In neuromorphic hardware, a central challenge is to identify the physical mechanisms governing artificial synaptic behavior and to achieve reliable control over them. In our recent work, we demonstrate that the relaxation time between information states in memristive devices is the key parameter underlying synaptic functionality. This relaxation time is strongly voltage-dependent and governs the dynamic transition between resistive states. By tuning this temporal response, gradual conductance modulation can be achieved within specific time windows, enabling a continuous spectrum of intermediate states and fine control over synaptic plasticity.

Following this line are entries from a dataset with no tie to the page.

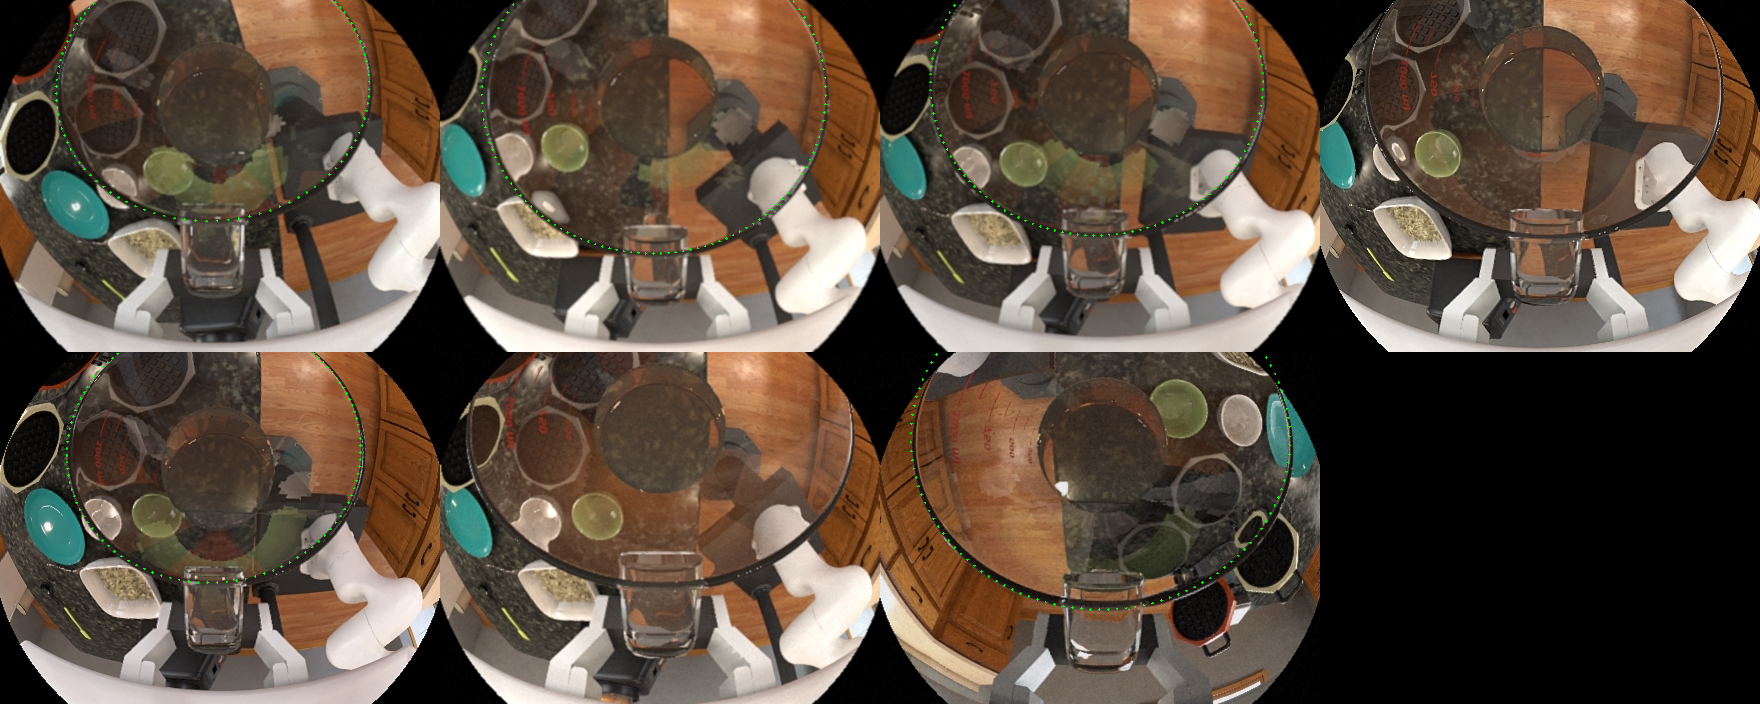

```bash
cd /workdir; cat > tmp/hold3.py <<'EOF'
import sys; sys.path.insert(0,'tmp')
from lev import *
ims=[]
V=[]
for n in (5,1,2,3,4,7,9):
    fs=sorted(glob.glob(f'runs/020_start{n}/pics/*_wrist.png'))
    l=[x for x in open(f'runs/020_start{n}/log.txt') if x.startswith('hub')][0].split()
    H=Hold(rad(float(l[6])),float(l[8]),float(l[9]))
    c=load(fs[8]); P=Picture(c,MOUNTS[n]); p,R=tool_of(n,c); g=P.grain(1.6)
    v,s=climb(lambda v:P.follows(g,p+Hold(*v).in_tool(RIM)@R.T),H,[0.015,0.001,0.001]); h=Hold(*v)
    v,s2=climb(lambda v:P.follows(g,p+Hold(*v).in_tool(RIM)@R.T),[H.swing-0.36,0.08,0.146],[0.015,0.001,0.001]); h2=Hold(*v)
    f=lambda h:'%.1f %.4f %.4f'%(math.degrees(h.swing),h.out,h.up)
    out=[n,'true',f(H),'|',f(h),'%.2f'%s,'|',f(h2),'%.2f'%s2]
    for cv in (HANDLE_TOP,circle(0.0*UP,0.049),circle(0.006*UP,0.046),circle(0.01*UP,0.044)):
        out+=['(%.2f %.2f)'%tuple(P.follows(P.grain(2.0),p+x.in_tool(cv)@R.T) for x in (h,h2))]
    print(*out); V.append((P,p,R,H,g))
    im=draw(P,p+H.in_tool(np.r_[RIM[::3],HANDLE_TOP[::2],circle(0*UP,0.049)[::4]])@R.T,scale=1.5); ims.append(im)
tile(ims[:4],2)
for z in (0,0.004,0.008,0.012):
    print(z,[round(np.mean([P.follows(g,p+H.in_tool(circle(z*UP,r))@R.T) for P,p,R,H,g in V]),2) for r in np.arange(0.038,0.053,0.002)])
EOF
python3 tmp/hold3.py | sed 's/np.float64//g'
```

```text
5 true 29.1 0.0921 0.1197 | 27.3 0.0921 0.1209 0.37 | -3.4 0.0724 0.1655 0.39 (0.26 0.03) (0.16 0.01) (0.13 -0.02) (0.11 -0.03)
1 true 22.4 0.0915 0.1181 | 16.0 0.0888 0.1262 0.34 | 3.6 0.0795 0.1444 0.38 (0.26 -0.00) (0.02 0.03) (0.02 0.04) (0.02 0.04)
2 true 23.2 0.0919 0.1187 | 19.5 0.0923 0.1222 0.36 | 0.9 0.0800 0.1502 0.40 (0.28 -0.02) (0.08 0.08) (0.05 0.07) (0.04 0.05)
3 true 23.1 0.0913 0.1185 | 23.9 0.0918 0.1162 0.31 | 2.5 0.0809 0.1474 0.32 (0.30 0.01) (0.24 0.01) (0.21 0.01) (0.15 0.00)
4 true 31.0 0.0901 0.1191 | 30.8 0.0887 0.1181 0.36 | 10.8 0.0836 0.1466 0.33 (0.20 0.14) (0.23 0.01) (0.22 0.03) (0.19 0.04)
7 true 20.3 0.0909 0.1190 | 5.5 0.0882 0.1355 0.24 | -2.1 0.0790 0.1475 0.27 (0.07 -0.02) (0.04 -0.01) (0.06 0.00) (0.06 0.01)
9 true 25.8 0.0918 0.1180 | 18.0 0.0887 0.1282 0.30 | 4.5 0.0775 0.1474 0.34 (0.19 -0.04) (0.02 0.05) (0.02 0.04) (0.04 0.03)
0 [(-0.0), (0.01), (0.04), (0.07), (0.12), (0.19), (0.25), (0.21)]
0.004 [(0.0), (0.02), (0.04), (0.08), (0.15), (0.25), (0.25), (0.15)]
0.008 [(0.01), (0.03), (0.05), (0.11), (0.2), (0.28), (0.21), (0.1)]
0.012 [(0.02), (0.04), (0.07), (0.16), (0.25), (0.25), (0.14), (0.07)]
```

We combine experimental and modeling approaches to validate this framework. Experimental studies are performed on fluidic memristors, where a quantitative model for relaxation dynamics is developed, and on halide perovskite memristors, where multiple dynamic processes can be identified and directly linked to synaptic behavior. Complementary simulations based on experimentally grounded models provide further insight into the underlying mechanisms and enable predictive control of synaptic responses. [1], [2]
These results establish voltage-dependent relaxation dynamics as the fundamental mechanism governing artificial synapses in memristive devices, offering a robust pathway toward controllable, energy-efficient neuromorphic systems.
This work was funded by the European Research Council (ERC) via Horizon Europe Advanced Grant, grant agreement nº 101097688 (“PeroSpiker”).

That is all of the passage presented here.